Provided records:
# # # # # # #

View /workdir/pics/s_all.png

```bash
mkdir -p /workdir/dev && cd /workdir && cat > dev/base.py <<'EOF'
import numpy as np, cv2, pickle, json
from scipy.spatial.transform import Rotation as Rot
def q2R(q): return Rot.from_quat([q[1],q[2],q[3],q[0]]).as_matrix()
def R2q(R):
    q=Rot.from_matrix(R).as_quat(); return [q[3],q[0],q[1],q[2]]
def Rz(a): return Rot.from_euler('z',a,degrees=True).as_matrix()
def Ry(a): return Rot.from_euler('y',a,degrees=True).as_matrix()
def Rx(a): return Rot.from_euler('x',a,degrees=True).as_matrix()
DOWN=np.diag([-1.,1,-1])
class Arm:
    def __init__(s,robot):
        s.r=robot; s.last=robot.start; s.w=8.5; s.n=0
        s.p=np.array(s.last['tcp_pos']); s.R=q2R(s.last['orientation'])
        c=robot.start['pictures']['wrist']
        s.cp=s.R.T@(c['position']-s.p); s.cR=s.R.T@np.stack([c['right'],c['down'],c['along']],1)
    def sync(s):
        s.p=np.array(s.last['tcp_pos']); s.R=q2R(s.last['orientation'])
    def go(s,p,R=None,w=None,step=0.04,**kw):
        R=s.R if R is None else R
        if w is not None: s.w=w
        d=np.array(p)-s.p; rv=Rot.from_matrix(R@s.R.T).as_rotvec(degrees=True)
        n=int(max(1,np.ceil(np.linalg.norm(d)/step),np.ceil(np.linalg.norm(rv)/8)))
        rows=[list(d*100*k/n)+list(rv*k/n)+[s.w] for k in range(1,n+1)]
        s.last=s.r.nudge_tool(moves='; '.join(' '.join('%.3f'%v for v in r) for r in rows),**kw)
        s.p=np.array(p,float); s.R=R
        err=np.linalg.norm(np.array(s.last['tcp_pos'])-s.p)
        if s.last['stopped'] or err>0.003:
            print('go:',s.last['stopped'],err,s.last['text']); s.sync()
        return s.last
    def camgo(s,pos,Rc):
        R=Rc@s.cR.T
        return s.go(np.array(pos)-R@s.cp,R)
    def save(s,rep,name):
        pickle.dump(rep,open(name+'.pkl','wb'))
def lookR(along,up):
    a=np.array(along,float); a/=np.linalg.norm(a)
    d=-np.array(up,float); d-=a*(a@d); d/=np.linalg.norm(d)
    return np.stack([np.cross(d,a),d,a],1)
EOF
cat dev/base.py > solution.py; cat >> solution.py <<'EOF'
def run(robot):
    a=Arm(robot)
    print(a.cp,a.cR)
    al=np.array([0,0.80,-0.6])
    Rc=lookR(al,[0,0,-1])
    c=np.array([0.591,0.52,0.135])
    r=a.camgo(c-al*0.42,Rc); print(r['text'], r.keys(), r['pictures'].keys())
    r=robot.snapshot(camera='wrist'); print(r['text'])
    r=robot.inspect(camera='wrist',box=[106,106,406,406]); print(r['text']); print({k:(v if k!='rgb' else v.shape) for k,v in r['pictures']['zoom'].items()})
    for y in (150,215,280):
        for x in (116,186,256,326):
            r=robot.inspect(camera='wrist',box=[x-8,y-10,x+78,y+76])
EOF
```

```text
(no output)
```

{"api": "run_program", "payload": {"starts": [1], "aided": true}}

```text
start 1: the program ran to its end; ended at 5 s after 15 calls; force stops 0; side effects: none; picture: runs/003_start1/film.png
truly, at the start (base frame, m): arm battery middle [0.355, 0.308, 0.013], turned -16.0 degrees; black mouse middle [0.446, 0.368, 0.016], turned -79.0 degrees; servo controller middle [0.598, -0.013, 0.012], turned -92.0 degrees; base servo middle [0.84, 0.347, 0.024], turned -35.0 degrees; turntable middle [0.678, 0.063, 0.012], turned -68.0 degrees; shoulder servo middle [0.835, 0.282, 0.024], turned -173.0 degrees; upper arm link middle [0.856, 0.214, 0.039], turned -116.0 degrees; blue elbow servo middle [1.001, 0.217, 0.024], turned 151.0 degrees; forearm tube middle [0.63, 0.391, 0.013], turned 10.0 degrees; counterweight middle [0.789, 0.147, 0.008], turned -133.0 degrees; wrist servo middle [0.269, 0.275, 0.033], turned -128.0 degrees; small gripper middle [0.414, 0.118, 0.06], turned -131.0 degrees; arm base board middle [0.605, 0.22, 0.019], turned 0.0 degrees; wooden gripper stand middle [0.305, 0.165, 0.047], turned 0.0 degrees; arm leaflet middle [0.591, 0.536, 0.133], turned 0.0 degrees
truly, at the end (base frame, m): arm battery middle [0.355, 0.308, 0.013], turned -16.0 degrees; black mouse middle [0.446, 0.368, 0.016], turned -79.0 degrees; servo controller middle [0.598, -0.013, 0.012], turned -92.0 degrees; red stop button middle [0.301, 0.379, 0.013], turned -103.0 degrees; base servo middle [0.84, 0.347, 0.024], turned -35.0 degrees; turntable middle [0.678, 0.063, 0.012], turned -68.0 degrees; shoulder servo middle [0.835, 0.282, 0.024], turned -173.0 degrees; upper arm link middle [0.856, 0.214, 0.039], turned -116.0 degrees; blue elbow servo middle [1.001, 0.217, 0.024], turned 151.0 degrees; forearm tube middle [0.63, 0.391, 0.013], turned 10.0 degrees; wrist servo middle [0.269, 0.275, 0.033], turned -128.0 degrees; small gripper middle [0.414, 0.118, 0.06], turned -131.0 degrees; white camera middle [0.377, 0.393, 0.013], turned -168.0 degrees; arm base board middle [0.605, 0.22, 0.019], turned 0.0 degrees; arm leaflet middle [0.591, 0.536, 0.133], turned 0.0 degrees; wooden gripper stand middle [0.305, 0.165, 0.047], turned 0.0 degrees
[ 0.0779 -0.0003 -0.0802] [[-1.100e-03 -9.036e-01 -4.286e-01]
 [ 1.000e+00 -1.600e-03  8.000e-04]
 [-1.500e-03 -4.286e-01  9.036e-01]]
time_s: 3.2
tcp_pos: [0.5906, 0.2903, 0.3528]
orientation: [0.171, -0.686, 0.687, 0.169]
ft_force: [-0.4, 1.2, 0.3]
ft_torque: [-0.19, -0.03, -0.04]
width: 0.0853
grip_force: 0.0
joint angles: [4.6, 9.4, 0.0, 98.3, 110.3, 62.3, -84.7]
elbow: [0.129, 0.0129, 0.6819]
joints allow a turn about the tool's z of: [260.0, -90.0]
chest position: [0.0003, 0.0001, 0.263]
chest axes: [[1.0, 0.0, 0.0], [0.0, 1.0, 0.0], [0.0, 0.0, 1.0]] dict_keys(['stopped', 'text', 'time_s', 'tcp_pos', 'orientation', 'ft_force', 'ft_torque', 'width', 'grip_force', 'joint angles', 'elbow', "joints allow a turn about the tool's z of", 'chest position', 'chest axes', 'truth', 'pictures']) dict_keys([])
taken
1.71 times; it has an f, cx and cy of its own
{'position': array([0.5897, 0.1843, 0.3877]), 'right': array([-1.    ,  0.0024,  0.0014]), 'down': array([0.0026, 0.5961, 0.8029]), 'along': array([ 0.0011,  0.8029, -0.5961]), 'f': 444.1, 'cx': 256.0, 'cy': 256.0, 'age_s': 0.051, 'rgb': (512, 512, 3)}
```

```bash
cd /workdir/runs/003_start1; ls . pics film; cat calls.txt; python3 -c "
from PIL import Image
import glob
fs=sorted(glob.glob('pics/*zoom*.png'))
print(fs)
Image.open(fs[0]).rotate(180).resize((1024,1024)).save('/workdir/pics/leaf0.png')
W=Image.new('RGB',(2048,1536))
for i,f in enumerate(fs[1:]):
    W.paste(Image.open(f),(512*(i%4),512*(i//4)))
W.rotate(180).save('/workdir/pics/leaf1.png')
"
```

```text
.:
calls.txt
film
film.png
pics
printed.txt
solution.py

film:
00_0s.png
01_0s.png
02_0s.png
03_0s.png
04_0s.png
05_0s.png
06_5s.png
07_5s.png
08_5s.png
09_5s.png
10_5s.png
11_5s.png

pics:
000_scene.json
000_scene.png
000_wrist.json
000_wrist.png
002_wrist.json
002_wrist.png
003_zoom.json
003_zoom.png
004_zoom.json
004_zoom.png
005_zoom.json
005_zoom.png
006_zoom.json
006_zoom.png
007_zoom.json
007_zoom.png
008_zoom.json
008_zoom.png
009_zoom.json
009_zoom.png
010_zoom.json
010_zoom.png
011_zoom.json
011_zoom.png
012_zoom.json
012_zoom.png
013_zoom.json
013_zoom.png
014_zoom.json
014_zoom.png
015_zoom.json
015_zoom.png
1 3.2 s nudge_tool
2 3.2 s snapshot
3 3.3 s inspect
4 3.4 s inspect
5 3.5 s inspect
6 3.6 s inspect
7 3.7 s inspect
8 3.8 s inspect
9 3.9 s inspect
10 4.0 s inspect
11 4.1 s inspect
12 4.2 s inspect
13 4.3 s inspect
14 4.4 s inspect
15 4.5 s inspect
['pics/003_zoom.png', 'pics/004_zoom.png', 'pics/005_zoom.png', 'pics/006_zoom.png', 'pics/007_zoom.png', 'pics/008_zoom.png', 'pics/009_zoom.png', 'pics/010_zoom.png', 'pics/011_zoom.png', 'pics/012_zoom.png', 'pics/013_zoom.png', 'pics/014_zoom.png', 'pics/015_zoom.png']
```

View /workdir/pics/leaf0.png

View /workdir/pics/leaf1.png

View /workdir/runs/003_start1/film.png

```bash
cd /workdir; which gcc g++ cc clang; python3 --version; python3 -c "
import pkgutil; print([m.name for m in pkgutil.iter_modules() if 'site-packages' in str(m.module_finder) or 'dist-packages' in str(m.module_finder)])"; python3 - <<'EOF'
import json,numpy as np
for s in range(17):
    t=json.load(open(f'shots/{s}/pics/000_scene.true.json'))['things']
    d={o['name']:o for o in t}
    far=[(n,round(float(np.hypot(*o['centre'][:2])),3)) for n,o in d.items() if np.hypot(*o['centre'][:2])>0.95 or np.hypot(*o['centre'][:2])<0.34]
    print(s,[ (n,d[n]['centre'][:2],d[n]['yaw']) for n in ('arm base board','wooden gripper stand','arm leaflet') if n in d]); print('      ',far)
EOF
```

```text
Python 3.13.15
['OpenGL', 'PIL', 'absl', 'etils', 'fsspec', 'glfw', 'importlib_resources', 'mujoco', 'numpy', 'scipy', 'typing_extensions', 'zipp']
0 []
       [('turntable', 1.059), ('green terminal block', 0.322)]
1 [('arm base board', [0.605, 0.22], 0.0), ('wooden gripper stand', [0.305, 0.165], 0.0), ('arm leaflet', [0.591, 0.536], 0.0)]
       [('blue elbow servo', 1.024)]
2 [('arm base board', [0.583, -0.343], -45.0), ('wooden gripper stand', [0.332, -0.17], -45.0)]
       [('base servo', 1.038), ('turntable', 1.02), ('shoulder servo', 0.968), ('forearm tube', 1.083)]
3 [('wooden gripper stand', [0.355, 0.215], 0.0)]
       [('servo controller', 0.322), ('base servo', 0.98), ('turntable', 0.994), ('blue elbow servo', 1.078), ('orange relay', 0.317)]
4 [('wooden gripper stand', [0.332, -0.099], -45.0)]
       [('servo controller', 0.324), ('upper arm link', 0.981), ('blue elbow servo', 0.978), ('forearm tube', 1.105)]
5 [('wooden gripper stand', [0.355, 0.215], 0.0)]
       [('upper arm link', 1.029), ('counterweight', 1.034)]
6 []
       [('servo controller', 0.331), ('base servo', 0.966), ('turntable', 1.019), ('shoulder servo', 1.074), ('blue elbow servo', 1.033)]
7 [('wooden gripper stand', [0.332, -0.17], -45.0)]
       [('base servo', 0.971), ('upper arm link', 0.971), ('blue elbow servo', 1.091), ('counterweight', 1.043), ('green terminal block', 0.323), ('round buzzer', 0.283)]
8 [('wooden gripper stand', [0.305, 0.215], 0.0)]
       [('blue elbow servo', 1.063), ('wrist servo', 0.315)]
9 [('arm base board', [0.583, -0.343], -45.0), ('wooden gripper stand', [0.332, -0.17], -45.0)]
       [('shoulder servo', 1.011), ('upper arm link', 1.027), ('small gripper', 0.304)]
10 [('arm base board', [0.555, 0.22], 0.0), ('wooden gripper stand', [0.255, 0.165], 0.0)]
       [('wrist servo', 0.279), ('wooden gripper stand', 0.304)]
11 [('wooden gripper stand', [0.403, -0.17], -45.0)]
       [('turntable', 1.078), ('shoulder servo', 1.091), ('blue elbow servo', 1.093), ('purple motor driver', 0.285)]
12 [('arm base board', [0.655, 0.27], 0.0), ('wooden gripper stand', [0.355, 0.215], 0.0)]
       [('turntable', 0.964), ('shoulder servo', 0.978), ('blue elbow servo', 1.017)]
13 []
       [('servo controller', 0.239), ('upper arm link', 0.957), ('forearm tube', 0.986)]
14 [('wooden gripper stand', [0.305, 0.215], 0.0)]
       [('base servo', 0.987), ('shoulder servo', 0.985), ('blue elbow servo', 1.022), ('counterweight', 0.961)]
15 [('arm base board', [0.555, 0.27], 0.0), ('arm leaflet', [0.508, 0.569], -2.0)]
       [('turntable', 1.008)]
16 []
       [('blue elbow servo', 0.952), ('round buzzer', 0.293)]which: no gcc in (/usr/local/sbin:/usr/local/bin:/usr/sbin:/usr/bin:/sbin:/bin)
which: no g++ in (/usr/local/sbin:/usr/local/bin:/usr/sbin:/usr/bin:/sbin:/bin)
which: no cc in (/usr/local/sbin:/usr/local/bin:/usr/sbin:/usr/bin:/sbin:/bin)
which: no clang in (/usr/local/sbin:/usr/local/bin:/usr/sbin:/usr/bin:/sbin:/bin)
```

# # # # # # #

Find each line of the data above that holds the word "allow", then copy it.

joints allow a turn about the tool's z of: [260.0, -90.0]
chest axes: [[1.0, 0.0, 0.0], [0.0, 1.0, 0.0], [0.0, 0.0, 1.0]] dict_keys(['stopped', 'text', 'time_s', 'tcp_pos', 'orientation', 'ft_force', 'ft_torque', 'width', 'grip_force', 'joint angles', 'elbow', "joints allow a turn about the tool's z of", 'chest position', 'chest axes', 'truth', 'pictures']) dict_keys([])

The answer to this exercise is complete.